In spite of herself, her heart leapt at the thought that he might never have killed before, that he might be reluctant to kill her now. That she might escape, in spite of everything.

He was shaking his head, and her momentary hope plummeted. She thought she was going to be sick. If he didn't do something soon, she'd faint, or vomit, or scream. She could feel her pajamas clinging to her with sweat.

"I have done this before. And that's why I know a lie when I hear it."

She couldn't speak. She stared at him mutely, and he went on.

"Your father didn't leave you a diary. You just found out who your father was. You didn't even know that until a few days ago. Someone else told you about the Night World. I need to know who that person is."

"So you can kill them, too?" she challenged him.

"Yes."

She couldn't believe what she was hearing. This wasn't happening. This simply wasn't happening.

"I won't tell you anything."

He smiled, a quick twist of his lips that had no mirth to it at all. "Yes. You will."
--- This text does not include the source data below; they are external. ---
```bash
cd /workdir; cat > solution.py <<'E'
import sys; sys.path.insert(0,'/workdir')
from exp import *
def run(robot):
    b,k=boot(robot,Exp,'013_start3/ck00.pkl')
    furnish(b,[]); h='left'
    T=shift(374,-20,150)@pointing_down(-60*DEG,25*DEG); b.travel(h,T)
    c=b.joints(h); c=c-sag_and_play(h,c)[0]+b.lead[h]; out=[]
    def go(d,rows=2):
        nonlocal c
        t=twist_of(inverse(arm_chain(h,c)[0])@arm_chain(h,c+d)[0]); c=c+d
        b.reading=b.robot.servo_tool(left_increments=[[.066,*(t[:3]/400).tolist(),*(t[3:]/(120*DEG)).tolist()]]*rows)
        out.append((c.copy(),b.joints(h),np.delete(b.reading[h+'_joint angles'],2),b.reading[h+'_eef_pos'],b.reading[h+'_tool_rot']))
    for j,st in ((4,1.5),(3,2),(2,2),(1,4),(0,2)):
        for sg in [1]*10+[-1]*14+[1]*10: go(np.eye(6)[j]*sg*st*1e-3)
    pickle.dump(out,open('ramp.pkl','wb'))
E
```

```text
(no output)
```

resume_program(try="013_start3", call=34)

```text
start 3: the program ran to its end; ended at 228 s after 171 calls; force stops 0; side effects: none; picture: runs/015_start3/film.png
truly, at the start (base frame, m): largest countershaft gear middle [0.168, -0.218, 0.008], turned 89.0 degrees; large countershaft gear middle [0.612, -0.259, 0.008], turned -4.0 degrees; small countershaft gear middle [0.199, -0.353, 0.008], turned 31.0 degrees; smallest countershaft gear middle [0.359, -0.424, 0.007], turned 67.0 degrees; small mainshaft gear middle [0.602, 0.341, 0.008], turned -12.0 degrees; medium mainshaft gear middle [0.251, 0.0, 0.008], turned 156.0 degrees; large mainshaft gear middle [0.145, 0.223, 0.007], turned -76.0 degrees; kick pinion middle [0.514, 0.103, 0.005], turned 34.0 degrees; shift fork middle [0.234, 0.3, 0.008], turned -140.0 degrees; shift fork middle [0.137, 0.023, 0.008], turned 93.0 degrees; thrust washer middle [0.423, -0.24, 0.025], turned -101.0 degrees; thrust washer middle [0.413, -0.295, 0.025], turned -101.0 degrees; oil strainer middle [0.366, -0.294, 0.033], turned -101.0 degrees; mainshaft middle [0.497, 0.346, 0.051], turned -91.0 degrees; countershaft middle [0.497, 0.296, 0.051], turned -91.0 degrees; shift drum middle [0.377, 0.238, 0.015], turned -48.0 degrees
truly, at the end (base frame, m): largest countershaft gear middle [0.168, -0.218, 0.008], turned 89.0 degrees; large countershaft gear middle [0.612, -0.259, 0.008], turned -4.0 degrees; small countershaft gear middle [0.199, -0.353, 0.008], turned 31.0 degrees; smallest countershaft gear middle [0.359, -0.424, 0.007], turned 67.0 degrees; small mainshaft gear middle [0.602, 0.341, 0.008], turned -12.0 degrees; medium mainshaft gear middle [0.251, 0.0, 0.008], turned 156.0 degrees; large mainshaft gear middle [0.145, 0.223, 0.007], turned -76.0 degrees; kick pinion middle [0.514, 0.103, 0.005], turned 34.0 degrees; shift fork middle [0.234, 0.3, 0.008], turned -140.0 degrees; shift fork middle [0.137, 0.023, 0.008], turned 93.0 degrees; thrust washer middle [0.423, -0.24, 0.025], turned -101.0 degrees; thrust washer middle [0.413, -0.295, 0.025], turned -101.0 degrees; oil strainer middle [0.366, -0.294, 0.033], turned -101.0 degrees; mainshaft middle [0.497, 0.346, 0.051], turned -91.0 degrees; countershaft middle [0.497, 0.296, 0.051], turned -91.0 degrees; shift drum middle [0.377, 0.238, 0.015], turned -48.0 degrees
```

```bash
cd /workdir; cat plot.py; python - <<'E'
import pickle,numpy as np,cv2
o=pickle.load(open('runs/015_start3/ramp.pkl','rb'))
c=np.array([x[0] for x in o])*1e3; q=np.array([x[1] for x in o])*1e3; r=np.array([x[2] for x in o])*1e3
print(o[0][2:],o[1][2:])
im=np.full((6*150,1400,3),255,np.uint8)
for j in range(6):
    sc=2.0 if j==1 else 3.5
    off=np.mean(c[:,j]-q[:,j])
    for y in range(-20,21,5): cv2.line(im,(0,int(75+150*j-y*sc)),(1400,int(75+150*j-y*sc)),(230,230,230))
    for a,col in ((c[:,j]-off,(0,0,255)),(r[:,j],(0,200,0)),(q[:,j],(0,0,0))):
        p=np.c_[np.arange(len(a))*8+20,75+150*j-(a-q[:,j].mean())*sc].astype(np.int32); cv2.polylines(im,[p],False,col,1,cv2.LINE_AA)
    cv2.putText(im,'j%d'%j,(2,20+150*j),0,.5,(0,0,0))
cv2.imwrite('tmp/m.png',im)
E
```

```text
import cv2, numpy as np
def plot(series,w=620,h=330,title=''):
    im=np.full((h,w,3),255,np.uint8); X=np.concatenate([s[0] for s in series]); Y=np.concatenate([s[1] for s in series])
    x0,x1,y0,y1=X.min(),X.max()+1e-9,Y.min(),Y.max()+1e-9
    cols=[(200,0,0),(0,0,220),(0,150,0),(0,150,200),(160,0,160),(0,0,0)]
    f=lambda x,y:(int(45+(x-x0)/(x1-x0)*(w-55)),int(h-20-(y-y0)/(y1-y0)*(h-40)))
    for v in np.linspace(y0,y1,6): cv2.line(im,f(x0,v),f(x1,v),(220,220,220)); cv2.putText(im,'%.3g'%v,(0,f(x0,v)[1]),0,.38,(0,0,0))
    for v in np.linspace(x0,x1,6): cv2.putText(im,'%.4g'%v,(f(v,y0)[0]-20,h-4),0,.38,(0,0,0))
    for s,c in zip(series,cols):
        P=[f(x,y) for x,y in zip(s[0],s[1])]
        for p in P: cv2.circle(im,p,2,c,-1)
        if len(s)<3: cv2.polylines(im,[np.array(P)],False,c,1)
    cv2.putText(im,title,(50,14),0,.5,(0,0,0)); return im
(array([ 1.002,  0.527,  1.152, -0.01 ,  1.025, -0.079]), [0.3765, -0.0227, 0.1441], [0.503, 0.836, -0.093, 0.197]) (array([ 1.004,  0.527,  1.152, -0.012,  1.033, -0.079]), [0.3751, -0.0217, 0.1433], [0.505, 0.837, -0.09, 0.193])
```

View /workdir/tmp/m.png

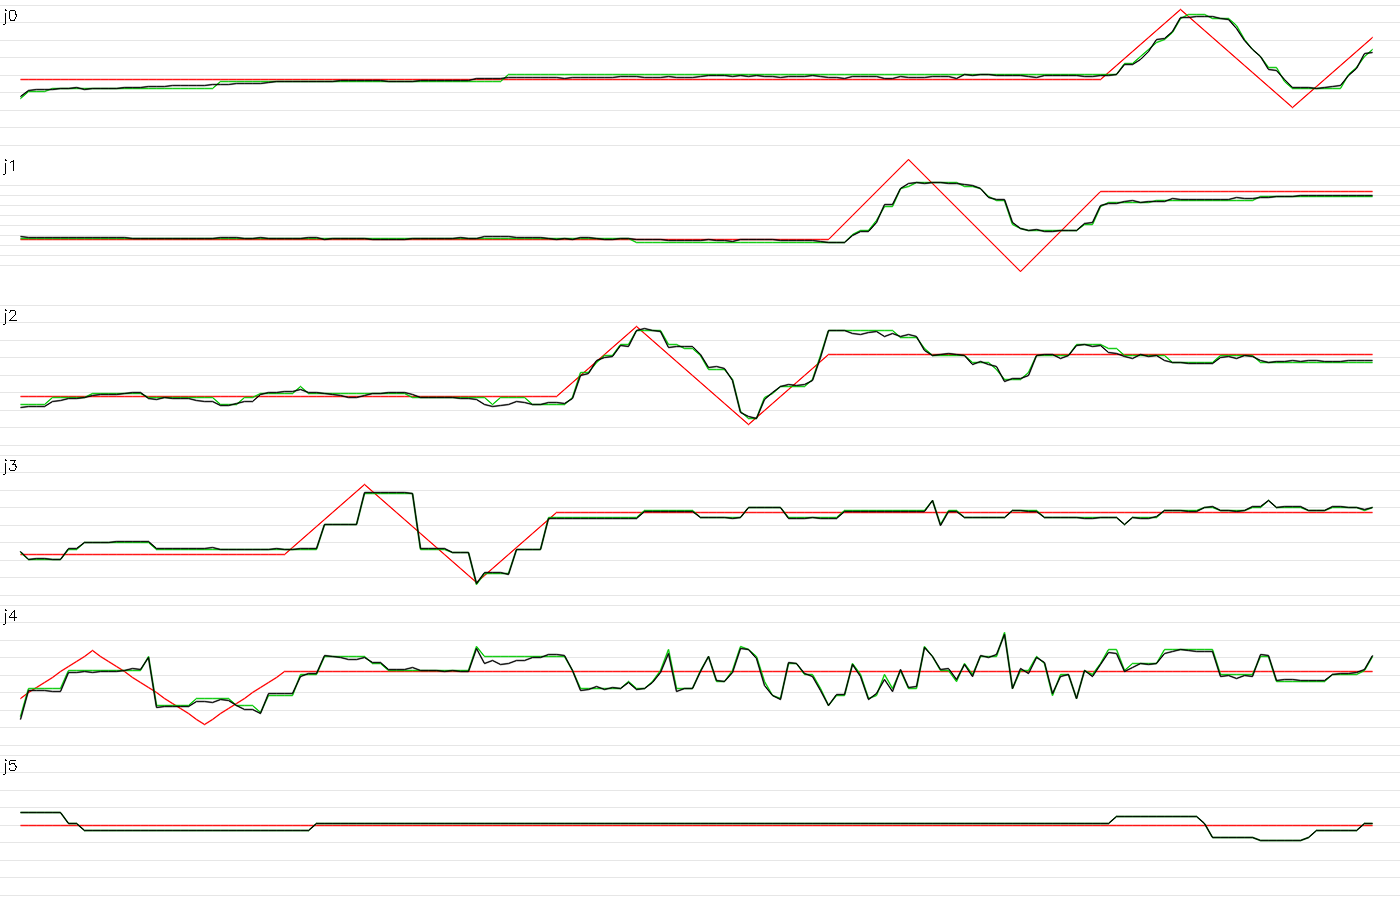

She jerked away from him then, but his hand shot out swifter than she could move. He caught her wrist—

--and then she was overcome with the sense of his presence all about her. The science classroom around her seemed to fade away.

It lasted for only an instant, and then he'd dropped her wrist as if he'd inadvertently touched red-hot iron. She blinked, orienting herself.

He was standing an arm's length from her, his dark brown eyes wide. This time, she could read the expression on his face. It was one of absolute horror and disgust, as if he were looking at a mutilated corpse, or a nest of maggots.

She wondered what was behind her to have caused that expression, but she didn't dare turn around. Her head was still spinning dizzily, and she stood still, trembling, and waited for whatever he was going to do next. She didn't think she could stand up much longer, still less run away.

"Soulmate," he spat at her, and the same loathing was in his voice.

"Soulmate?" Amaranth had told her about soulmates, she remembered that, but she couldn't grasp the memory.

"Damn you," he said, with absolute conviction.

Then he turned and darted away, so quickly that she could barely see him, to the windows at the back of the classroom. With that same eerie grace, he was suddenly on the sill, crouching like a cat, pulling one window sharply. It opened. In an instant, he slithered through the narrow opening and was gone.

Anne was left standing alone, wrapped in her bathrobe and shivering, in her high school's science classroom.